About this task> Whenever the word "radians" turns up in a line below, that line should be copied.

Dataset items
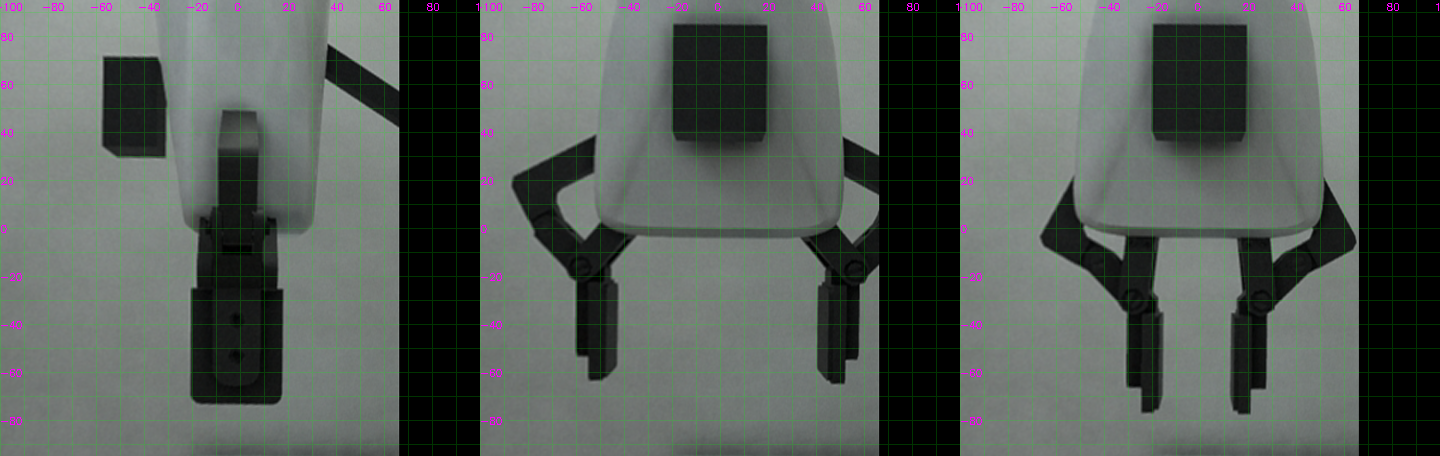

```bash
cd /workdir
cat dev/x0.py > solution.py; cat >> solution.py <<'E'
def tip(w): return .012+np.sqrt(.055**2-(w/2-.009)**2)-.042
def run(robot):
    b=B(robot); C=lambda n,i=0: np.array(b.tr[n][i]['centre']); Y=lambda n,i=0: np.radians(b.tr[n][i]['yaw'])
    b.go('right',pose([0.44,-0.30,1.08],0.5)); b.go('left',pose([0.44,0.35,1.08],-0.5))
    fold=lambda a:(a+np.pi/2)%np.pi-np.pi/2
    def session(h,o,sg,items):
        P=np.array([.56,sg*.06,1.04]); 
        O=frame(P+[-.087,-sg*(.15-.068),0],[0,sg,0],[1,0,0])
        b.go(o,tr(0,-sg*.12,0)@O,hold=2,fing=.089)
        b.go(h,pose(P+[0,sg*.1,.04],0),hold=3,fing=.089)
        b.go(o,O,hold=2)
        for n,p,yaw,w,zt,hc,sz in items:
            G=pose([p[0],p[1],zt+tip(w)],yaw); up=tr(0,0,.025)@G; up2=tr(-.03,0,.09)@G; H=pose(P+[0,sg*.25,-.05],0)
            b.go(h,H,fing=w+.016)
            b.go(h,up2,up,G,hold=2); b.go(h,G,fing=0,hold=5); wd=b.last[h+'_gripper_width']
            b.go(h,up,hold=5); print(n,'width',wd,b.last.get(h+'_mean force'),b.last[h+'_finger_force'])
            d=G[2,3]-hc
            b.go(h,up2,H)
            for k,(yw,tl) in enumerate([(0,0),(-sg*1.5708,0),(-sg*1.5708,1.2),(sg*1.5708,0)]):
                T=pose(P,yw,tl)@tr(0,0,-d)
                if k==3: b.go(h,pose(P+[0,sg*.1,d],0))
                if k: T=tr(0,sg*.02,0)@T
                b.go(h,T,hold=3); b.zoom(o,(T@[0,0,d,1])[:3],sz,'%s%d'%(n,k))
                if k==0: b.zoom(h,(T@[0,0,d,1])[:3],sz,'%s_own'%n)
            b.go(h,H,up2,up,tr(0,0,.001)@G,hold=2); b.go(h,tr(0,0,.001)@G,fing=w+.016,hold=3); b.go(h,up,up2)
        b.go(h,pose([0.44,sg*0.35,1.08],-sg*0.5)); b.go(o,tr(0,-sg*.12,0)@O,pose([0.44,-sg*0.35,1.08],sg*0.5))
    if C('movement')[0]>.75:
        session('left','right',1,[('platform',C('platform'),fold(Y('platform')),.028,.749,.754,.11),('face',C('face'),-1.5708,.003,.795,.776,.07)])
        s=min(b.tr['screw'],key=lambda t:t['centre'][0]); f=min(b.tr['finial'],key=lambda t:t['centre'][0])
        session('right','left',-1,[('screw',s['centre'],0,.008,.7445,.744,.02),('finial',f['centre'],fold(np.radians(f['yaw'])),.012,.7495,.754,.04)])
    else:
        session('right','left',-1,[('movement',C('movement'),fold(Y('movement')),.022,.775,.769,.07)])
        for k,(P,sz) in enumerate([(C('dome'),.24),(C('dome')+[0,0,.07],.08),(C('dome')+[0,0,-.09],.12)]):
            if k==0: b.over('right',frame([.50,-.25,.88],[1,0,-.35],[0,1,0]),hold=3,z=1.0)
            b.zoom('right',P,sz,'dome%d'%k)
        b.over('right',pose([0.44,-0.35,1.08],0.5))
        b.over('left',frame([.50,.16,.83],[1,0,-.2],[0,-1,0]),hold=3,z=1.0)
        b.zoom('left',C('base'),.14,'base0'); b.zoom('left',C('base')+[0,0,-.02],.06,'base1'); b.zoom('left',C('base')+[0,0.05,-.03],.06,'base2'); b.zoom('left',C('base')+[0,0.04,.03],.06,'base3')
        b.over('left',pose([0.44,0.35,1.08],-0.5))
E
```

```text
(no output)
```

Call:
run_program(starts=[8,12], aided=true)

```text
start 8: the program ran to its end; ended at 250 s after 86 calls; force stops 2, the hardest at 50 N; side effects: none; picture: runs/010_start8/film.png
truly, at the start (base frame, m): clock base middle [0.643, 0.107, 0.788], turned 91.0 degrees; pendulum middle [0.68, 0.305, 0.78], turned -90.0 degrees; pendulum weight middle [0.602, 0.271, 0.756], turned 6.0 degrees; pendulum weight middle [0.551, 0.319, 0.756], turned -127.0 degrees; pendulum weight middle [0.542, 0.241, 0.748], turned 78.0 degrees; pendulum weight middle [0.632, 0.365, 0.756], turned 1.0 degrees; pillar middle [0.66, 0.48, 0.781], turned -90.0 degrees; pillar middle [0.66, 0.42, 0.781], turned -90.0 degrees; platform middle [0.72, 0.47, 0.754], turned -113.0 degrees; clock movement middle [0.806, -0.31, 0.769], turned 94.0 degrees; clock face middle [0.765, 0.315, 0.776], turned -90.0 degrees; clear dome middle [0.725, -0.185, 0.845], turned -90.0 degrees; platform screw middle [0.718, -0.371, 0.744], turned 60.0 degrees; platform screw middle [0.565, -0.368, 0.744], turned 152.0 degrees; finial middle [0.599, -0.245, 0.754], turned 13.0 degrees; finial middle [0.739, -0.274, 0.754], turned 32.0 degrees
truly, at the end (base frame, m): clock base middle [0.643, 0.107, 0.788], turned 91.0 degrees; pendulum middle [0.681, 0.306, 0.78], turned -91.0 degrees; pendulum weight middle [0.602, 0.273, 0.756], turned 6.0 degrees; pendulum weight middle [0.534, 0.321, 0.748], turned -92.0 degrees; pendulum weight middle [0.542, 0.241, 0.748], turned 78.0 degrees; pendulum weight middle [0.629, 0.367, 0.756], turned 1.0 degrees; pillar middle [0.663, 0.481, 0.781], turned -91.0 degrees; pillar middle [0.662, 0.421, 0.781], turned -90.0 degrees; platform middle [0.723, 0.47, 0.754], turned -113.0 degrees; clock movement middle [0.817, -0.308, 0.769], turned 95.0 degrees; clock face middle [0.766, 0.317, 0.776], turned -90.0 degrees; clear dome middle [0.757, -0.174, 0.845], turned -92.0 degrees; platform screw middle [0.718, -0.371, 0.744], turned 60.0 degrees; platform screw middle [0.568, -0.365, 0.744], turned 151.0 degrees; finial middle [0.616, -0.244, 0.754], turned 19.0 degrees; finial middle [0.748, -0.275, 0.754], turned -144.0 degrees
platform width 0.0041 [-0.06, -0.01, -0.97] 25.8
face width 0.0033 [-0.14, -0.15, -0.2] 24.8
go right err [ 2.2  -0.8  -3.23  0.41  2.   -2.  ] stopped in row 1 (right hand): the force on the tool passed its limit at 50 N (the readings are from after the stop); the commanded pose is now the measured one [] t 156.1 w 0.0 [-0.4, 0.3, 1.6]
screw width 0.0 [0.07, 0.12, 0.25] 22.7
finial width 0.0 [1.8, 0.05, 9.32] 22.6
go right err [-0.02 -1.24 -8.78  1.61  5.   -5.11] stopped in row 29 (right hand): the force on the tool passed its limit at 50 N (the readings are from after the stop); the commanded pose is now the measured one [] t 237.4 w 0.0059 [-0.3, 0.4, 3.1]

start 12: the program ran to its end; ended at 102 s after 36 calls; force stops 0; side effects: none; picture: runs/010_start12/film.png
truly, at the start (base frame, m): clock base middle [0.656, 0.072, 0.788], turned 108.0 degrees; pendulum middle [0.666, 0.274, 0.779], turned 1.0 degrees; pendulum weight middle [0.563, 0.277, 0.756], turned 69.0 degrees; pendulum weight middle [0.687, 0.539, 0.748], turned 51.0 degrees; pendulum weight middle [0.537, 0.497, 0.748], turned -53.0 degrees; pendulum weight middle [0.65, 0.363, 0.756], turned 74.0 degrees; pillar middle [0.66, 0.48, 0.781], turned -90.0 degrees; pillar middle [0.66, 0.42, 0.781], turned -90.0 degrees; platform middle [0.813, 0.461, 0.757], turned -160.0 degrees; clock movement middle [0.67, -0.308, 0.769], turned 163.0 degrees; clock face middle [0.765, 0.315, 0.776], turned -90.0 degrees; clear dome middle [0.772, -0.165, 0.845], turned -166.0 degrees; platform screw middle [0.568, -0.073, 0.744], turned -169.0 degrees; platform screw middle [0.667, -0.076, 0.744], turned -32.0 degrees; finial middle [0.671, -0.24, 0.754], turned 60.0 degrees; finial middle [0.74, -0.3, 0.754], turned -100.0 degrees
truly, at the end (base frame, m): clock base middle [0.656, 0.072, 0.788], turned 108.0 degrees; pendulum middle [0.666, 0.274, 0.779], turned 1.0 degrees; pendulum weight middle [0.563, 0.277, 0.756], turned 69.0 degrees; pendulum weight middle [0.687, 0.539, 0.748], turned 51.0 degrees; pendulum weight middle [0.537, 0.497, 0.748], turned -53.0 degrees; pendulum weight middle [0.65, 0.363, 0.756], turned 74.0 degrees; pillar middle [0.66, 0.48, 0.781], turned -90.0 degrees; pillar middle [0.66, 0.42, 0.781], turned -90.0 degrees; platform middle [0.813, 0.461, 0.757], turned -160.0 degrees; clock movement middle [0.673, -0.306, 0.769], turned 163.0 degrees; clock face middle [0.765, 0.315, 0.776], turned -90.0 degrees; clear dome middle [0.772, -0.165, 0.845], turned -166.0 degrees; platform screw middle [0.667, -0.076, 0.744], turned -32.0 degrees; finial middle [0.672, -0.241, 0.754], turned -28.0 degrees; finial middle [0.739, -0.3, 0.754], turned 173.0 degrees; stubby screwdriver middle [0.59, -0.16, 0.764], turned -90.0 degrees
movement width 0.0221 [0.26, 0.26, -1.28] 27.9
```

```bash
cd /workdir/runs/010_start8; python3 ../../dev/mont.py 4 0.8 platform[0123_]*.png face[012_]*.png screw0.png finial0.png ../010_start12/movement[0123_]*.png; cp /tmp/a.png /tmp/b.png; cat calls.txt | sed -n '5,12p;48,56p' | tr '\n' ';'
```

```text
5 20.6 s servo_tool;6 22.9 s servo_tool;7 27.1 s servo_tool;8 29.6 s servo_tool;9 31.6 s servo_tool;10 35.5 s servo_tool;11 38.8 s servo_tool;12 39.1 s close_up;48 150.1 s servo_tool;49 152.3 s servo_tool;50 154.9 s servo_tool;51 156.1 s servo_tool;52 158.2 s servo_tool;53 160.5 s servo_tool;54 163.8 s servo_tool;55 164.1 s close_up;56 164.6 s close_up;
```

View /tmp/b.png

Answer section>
    b=B(robot); C=lambda n,i=0: np.array(b.tr[n][i]['centre']); Y=lambda n,i=0: np.radians(b.tr[n][i]['yaw'])
        session('right','left',-1,[('screw',s['centre'],0,.008,.7445,.744,.02),('finial',f['centre'],fold(np.radians(f['yaw'])),.012,.7495,.754,.04)])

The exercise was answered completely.